Amaz­ingly, not all experts today agree that clit­oral stim­u­la­tion is required for female orgasm. The issue remains conten­tious because relat­ively few women under­stand that genital stim­u­la­tion is required for a person to exper­i­ence orgasm. So although few men would attempt to reach orgasm without stim­u­lating their penis, many women claim to orgasm without clit­oral stim­u­la­tion simply because they assume (as most men do) that female orgasm arises when the penis stim­u­lates the vagina.

Women can enjoy many aspects of touching, penet­ra­tion or non-genitally focused stim­u­la­tion just as men do. But if a woman wants to orgasm during sex (or alone for that matter) then she needs to stim­u­late her clit­oris. Men orgasm by stim­u­lating their penis directly, through masturb­a­tion, oral sex or inter­course but even they have diffi­culty with orgasm when genital stim­u­la­tion is reduced e.g. by a condom. It is ludicrous to suggest that women can orgasm with less genital stim­u­la­tion than men need.

“The source of an orgasm, then, is clit­oral. But a woman can feel orgasm mainly in her clit­oris or the area beneath it, or in her vagina, or both, or in the whole pelvic area including her uterus, or – indeed – flooding her whole body.“ (p75 Woman’s Exper­i­ence of Sex 1983)

The clit­oris is highly sens­itive to touch much as the glans of the penis is.
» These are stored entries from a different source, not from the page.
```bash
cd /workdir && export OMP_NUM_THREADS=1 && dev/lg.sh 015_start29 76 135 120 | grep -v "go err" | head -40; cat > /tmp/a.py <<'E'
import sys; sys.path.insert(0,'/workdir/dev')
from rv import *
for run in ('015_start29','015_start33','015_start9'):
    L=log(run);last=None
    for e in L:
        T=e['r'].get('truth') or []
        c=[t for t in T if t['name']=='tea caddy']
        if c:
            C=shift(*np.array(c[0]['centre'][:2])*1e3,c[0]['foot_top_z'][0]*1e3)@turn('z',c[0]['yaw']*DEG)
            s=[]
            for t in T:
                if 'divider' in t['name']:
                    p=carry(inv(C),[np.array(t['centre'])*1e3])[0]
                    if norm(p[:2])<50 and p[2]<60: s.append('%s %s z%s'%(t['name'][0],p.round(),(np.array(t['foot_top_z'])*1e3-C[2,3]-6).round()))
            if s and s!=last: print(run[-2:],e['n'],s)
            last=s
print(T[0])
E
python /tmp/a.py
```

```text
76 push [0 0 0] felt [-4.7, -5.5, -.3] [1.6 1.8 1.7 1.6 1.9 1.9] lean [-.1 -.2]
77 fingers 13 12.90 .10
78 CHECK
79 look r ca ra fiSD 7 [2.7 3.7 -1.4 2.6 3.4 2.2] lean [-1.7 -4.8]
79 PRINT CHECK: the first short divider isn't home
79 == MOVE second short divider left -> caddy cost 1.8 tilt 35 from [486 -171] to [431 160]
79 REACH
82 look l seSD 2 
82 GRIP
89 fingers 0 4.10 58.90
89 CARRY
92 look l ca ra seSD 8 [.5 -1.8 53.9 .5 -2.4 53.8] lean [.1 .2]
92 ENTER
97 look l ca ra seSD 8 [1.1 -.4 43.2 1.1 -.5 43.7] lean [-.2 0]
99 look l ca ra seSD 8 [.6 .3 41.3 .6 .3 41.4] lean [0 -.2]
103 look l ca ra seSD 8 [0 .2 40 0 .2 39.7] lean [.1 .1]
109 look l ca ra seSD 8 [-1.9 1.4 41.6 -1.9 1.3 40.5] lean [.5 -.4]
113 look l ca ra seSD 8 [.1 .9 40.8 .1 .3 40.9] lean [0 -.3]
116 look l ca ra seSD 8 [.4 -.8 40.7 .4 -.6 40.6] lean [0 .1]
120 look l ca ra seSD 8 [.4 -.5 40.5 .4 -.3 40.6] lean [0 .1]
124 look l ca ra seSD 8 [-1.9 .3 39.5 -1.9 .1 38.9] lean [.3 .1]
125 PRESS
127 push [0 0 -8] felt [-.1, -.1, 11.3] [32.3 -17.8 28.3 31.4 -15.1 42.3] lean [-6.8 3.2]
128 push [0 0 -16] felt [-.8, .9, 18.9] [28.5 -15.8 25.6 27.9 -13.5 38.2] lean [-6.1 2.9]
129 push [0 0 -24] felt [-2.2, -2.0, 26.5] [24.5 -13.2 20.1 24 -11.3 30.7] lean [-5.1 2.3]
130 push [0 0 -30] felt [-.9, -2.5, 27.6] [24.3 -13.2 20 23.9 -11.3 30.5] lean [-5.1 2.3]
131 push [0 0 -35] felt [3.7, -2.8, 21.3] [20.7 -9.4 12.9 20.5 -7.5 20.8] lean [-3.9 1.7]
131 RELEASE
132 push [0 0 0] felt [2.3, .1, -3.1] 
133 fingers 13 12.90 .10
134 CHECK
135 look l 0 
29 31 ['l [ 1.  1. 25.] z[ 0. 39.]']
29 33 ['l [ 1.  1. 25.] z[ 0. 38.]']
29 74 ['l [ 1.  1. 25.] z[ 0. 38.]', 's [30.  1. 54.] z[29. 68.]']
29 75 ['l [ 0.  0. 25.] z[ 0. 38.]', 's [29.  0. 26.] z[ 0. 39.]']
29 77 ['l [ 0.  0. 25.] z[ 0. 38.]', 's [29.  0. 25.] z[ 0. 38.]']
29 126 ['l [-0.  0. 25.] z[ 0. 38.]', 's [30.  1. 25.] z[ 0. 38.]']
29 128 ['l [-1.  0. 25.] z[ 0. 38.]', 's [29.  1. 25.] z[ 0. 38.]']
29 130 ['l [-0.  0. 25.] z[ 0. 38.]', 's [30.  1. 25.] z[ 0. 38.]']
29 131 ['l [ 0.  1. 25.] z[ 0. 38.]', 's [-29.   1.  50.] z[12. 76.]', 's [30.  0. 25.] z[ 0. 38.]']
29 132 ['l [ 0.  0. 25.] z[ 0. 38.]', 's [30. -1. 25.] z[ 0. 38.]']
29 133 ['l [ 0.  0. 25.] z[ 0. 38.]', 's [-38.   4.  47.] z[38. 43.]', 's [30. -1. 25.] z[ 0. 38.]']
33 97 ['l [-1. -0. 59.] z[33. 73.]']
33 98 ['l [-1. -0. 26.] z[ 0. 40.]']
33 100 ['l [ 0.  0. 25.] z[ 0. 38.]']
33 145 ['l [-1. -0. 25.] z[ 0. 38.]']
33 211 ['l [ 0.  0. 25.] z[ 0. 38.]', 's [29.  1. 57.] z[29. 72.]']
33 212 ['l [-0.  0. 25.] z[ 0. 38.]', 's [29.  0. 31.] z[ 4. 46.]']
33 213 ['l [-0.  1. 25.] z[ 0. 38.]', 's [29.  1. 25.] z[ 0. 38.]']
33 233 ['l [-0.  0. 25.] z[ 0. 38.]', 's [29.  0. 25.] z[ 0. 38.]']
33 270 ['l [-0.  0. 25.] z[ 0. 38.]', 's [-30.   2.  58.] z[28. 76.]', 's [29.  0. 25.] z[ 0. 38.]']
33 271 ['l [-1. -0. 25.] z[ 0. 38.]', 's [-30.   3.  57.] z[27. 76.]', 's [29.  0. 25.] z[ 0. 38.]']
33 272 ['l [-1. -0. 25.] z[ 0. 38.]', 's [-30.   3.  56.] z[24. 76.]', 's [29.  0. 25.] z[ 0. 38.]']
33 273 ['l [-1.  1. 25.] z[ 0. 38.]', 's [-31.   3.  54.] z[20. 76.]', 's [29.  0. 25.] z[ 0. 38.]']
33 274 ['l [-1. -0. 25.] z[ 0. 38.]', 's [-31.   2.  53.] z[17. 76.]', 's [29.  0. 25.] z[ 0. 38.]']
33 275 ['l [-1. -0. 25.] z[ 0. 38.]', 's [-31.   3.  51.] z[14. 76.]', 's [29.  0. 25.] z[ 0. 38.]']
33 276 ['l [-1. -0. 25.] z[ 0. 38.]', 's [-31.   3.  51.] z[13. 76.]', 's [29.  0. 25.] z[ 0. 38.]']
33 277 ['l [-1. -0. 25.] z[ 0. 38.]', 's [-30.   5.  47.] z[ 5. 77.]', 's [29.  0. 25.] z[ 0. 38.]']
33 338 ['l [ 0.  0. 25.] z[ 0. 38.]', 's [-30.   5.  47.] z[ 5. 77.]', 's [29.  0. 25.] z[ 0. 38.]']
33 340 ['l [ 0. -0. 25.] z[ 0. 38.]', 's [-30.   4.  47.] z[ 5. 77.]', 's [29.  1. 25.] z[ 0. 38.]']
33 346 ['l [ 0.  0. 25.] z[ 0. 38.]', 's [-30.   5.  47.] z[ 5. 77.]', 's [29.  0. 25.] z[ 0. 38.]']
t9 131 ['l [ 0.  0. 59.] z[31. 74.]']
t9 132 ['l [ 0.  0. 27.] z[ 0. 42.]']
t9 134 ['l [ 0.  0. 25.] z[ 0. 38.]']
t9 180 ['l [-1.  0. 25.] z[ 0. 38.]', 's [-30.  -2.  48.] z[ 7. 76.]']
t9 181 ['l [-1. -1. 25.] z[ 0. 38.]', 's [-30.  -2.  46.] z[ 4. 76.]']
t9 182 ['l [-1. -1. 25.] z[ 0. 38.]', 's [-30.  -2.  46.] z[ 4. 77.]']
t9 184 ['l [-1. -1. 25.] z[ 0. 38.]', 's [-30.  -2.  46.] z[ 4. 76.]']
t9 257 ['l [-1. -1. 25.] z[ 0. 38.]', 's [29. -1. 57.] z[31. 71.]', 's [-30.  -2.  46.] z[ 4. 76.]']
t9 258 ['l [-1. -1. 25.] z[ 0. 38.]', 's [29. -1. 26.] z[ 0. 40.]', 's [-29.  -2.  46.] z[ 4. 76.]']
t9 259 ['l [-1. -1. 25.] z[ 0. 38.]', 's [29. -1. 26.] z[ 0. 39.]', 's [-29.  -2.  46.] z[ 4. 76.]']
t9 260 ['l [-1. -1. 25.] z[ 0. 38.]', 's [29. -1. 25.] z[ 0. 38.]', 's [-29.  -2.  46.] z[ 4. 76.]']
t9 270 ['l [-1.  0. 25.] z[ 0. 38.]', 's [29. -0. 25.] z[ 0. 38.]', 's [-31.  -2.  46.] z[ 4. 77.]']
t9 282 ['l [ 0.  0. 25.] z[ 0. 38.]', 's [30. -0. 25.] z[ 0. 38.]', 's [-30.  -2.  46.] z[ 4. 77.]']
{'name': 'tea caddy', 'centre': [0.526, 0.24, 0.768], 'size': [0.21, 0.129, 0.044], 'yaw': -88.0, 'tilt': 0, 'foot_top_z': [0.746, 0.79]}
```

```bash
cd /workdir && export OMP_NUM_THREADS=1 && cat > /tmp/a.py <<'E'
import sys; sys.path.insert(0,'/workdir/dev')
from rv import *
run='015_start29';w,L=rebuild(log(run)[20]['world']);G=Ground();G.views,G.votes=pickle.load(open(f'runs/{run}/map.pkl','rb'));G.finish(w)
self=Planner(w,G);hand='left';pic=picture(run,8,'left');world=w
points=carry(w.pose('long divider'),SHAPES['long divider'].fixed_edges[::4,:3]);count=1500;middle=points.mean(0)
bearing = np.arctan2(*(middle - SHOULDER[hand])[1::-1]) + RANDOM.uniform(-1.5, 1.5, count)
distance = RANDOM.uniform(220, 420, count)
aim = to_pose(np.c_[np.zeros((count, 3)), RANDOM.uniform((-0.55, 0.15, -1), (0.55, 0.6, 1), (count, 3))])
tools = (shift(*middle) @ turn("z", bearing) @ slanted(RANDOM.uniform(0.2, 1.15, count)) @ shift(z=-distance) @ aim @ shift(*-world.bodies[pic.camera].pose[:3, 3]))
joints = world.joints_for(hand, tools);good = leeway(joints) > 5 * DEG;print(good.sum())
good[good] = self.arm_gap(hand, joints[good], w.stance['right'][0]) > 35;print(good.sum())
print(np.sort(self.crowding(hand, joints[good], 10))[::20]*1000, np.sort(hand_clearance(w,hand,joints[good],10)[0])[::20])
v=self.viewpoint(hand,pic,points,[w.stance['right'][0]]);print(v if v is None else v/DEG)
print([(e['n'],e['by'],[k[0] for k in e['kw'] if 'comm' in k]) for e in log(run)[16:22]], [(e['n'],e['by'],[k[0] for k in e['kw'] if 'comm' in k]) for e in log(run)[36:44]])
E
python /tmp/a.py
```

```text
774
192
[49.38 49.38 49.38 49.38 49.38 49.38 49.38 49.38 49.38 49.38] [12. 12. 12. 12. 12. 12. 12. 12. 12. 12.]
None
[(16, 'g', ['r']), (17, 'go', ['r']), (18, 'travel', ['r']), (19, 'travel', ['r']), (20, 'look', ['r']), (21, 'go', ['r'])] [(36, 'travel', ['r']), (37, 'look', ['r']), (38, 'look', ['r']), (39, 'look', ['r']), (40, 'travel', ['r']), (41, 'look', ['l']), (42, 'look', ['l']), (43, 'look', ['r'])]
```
So when we talk about direct stim­u­la­tion of the clit­oris, my personal exper­i­ence is that this involves stim­u­lating the clit­oris through the skin around (the labia) and over (the hood of) the clit­oris. I tend to rub down­wards from my vulva above the clit­oris and press one or two fingers from each hand over the clitoris.

The sens­itive clit­oris is pres­sured through the protective layer of skin imme­di­ately around it. During masturb­a­tion, my stim­u­la­tion of the clit­oris is not partic­u­larly vigorous or even direct. However, stim­u­la­tion can be focused at crucial moments of arousal and is far more direct than the total lack of sensa­tion that I exper­i­ence during vaginal intercourse.